Much praise for the game has been directed towards the game's clever blend of RTS and 4X gameplay, the seamless zoom function, and the user-friendly Empire Tree and UI. That the game was designed to play efficiently on older as well as newer PCs has garnered considerable praise. Criticism has been focused on the lack of a single-player campaign, sporadic game crashes when played online, and the potentially lengthy game-play times. Following the 1.03 patch, with increased game speeds, this problem has been slightly improved, although games with six or more players can sometimes still take four hours or more.

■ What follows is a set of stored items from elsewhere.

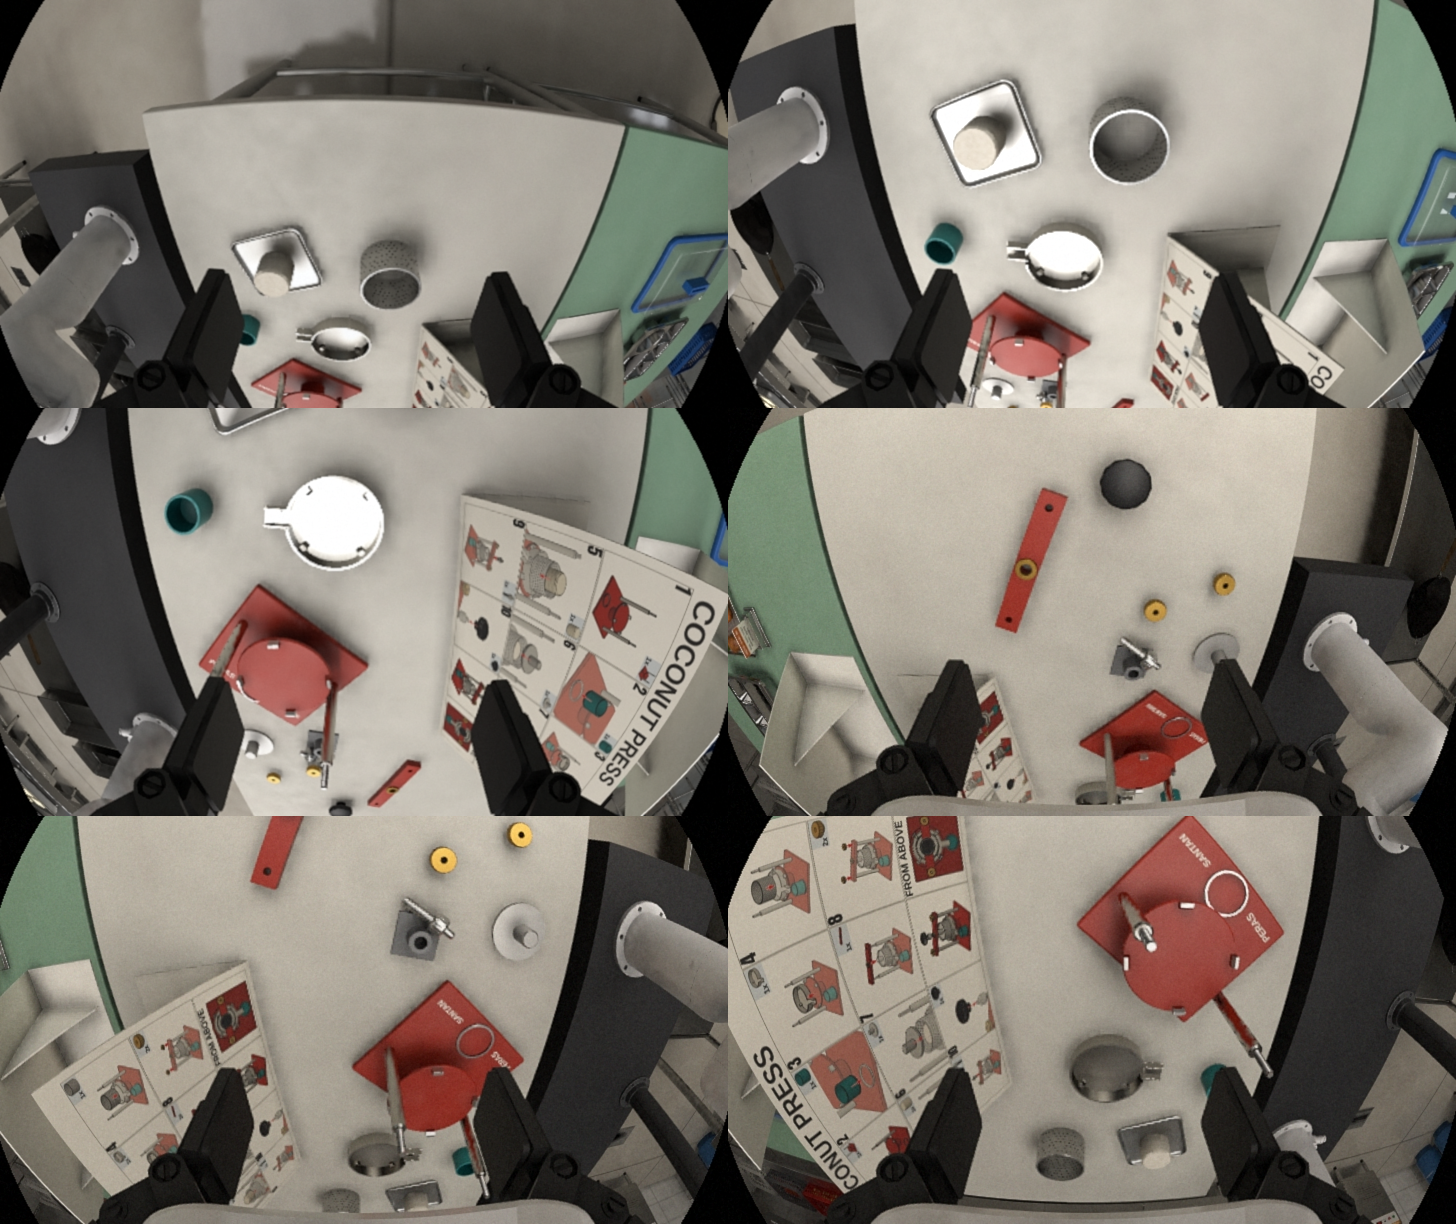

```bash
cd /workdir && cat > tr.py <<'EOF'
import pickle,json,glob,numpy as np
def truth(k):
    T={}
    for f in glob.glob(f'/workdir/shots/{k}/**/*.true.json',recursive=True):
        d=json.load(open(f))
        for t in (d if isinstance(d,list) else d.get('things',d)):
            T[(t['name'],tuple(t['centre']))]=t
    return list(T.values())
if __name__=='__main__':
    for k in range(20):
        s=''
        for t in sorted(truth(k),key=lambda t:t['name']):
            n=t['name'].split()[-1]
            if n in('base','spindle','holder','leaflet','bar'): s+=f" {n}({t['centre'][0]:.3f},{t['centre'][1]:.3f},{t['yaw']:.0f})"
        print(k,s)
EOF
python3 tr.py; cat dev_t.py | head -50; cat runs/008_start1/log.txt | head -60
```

During the 12th Annual Interactive Achievement Awards, the Academy of Interactive Arts & Sciences nominated Sins of a Solar Empire for "Strategy/Simulation Game of the Year".

Aggregate scores
| Aggregator | Score |
|---|---|
| GameRankings | 88% |
| Metacritic | 87/100 |

Review scores
| Publication | Score |
|---|---|
| Edge | 8/10 |
| Game Informer | 9/10 |
| GameSpot | 9/10 |
| GameSpy | 4.5/5 |
| GamesRadar+ | 9/10 |
| IGN | 8.9/10 |
| PC Gamer (UK) | 84% |

===Sales===
In September 2008, Stardock's CEO, Brad Wardell, stated that Sins of a Solar Empire had sold over 500,000 units, with 100,000 of those being download sales, on a development budget of less than $1,000,000. The game sold 200,000 copies in its first month of release alone. The 2012 Rebellion expansion sold over 100,000 digital copies in its first month of release, setting a Stardock sales record for digital retail.